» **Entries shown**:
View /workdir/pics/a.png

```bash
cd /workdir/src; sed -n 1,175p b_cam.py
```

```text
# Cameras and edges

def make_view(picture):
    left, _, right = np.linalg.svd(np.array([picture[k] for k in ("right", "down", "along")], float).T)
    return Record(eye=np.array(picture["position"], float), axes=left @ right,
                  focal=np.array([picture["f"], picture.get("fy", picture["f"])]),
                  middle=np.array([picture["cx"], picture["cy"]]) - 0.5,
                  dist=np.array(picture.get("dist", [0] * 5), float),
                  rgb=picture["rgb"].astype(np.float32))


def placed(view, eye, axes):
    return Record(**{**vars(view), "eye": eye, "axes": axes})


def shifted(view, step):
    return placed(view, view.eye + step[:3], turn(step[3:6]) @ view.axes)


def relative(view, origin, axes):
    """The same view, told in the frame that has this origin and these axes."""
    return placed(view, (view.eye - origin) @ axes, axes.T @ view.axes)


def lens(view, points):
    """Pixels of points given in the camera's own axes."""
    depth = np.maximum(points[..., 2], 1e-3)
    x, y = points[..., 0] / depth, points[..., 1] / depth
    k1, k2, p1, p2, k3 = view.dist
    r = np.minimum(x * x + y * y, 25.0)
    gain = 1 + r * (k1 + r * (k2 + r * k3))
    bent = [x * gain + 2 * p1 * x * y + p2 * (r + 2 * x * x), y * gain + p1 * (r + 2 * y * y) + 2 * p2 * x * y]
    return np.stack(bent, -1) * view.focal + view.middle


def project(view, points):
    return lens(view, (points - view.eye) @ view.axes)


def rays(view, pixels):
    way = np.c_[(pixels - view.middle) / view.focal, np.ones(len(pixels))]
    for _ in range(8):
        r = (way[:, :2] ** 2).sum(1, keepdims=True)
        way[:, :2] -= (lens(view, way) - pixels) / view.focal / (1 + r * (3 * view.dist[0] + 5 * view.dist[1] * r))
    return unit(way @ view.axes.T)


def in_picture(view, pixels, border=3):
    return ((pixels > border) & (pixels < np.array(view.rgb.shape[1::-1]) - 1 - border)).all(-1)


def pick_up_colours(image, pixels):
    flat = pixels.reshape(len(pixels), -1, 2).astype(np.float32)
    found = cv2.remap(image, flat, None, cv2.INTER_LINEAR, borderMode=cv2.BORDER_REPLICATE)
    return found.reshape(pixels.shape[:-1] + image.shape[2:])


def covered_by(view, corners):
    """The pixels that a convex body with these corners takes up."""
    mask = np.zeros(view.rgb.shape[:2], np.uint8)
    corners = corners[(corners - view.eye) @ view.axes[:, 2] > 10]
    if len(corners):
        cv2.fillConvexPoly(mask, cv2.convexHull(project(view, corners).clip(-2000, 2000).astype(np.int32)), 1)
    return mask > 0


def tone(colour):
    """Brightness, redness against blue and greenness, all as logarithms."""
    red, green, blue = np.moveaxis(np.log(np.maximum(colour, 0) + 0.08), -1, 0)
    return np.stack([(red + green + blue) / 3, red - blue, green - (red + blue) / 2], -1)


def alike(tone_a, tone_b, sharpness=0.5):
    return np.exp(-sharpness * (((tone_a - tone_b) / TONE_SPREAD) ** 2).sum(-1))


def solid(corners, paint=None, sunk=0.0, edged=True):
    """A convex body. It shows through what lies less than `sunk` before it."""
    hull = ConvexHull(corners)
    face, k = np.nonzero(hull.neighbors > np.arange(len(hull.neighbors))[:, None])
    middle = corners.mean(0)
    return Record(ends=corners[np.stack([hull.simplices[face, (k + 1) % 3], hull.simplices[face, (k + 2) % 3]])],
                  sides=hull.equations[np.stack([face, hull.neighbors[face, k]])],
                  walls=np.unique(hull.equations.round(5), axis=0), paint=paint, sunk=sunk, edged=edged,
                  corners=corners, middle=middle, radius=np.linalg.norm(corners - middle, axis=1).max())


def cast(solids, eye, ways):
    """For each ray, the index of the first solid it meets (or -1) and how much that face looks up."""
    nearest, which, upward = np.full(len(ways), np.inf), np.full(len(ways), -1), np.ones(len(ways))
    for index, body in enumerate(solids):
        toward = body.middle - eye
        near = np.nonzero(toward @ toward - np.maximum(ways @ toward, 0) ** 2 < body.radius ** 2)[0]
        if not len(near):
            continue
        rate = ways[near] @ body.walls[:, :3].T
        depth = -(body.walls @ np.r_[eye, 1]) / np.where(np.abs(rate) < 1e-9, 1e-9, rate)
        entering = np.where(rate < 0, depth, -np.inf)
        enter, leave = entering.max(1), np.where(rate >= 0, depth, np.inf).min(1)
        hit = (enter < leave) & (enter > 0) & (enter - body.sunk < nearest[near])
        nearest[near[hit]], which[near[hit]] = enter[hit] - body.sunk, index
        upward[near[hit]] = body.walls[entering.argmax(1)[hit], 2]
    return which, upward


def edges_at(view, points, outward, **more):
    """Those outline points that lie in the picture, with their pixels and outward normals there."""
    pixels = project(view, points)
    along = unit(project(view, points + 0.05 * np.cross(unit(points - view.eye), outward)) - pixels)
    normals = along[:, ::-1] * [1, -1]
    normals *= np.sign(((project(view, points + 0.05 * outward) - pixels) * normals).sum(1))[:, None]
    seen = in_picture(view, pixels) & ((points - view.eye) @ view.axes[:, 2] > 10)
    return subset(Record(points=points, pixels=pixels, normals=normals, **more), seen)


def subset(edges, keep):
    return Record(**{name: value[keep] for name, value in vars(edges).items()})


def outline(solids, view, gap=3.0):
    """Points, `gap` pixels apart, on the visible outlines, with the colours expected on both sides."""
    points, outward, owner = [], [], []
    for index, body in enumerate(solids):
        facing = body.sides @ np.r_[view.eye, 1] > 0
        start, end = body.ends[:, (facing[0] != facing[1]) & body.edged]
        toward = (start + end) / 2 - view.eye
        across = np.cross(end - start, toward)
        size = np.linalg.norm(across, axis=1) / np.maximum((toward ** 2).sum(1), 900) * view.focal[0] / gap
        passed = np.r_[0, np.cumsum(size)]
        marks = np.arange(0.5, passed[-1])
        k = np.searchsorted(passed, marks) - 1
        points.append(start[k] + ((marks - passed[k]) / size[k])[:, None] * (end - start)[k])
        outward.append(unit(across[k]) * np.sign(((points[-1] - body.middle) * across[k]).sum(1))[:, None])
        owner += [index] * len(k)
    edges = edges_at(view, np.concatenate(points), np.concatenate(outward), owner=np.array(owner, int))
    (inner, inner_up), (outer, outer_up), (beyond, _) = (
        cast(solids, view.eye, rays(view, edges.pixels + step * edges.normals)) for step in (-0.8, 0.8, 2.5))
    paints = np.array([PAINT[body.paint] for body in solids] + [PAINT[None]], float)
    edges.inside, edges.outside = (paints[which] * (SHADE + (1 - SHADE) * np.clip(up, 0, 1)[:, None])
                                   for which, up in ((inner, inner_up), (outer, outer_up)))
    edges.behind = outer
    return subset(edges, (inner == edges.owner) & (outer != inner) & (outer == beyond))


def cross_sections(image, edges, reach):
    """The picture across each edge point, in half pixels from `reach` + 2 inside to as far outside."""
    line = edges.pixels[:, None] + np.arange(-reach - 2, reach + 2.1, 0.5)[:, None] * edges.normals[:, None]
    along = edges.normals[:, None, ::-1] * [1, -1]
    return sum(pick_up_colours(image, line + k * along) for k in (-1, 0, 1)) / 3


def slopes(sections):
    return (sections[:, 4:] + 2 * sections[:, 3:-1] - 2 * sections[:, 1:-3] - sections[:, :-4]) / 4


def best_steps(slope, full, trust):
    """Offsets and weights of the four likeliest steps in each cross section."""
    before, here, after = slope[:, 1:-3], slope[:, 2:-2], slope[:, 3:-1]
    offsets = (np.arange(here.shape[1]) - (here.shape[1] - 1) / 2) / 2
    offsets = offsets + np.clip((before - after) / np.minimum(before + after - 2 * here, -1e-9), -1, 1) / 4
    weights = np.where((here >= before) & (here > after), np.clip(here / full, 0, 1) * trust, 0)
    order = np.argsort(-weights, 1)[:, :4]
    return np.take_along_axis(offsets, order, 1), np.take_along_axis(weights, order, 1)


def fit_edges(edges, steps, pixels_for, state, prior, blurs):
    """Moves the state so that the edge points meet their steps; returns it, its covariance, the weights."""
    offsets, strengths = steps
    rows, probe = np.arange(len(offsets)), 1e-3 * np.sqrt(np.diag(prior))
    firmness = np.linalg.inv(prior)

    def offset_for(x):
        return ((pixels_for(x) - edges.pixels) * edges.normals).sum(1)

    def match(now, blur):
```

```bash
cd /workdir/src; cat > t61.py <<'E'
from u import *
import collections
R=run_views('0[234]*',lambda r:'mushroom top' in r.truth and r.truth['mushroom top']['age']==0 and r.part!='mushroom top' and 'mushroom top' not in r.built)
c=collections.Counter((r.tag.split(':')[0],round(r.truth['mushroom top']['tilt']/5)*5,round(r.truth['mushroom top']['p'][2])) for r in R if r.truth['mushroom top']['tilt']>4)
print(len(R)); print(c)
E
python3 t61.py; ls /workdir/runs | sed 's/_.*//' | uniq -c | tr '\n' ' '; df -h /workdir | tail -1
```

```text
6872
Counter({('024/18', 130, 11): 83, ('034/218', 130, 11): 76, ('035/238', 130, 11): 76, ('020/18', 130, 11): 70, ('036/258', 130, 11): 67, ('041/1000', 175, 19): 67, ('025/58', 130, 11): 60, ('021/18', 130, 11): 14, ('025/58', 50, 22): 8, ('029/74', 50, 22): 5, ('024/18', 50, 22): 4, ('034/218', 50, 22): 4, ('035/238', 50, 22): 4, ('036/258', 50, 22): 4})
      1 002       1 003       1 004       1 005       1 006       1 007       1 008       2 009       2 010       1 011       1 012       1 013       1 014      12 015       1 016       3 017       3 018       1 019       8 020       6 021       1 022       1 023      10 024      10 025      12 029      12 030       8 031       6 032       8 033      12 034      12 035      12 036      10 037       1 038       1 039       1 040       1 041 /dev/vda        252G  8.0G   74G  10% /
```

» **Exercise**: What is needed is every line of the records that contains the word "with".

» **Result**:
    """The pixels that a convex body with these corners takes up."""
    """Those outline points that lie in the picture, with their pixels and outward normals there."""
    """Points, `gap` pixels apart, on the visible outlines, with the colours expected on both sides."""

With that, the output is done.